2) Talking of Steve, there was a new rumour today that Jobs himself may attend the event, even if he does not feature in the keynote. If he did attend in any form it will only add to the immense pressure Cook will face, and make his task of succeeding Jobs more difficult. Note that there is already a counter-rumour that in fact he is too ill to attend.
3) There is a major risk of disappointment at the physical form of the new iPhone and the lack of a brand new low-end phone. Recent rumours have gone into overdrive – first it was a possible tear-drop shape that got fans salivating; then it was a new low-cost phone which got investors clamouring to buy the stock, sending it to new highs in the face of a tough market. As counter-rumours of only one phone have surfaced – and possibly a hint from Apple themselves – the stock’s relative strength has failed and we’re currently in the midst of a sharp pullback.
For Apple investors, it will be interesting to see how the stock reacts, so let's examine each of the above in turn, before drawing some conclusions:
1) Inevitably, and sadly for Cook, most comparisons with Jobs will be unfavourable. Cook is not the showman that Jobs was. Operationally he is a genius, but the Apple CEO role demands charisma and charm in a way that will stretch him, and in doing so, may disappoint Apple’s legion of die-hard fans. In the short term, it will matter little as long as the new iPhone does not disappoint. But Apple will be keen to preserve the unique excitement associated with a new product launch, and if Cook’s performance is less than stellar, the whispers may start that ‘Apple is losing its magic’.
2) Cook needs to establish himself in the CEO role now that it has been made official; I would be very surprised to see Jobs in attendance in any form, whatever the rumours may say. It would simply undermine Cook’s efforts to make his own mark and set out his own style of leadership. In fact, the signs are already there that this product launch is going to be much more low-key than Jobs’ keynotes. Already, we have the smaller, more intimate venue.
This will mean key media and bloggers will be there, but far fewer Apple developers. Expect fewer – if any – whoops and hollers from the crowd unless a surprise is unveiled. Perhaps a give-away on that front is that Apple PR has confirmed that there will NOT be a web cast of the launch. Read into this what you will, but this would seem to concur with the general view that this is not going to be a spectacular show.

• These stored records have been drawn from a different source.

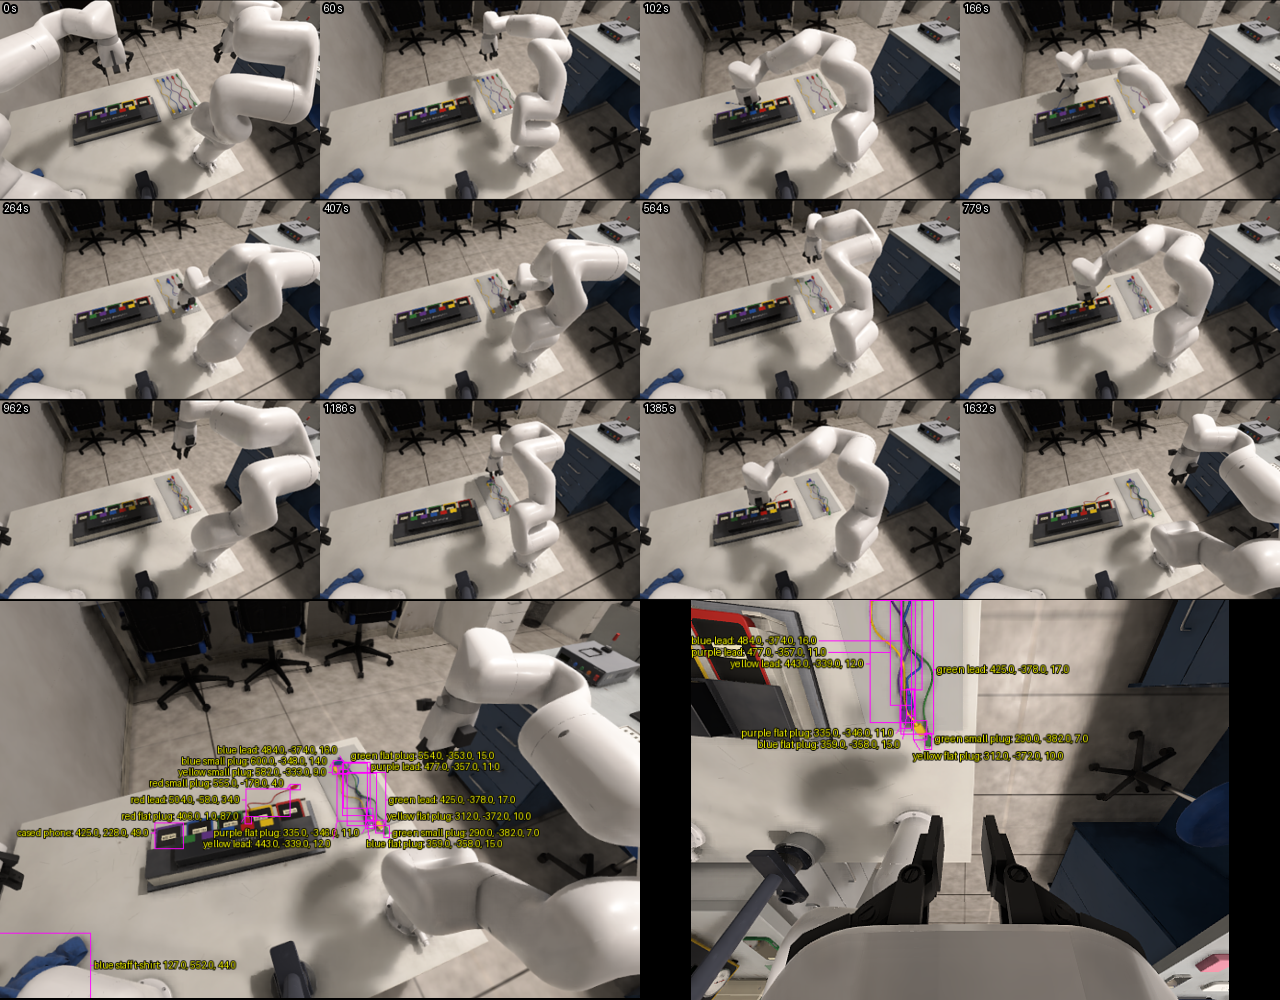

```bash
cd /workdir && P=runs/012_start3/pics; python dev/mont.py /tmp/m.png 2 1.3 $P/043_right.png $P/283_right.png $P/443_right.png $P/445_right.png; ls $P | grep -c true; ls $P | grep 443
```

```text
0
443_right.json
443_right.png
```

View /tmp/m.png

3) If the hardware does – or is perceived to – fall short, then expect the first whisperings of discontent from both investors and Apple fans along the lines of ‘Steve would not have been happy to launch this after 16 months R&D’. If the phone is on the money then Cook will have longer to prove himself (and note by ‘prove’ I mean in his new role as CEO, not as an Apple executive). My view, having sifted the vast collection of ‘evidence’ and rumour out there, is that Apple will release an iPhone 4S with the technical specs we expect, but that it may not have the stunning new design many are hoping for. I also believe that an 8GB iPhone 4 will be released as the ‘low-end’ phone many are predicting, but aside from world-mode capability it will, in essence, be identical to the current models.
So what conclusions can we draw with regards to (a) Tim Cook and his future as CEO and (b) what Apple investors should do ahead of, and post, the event?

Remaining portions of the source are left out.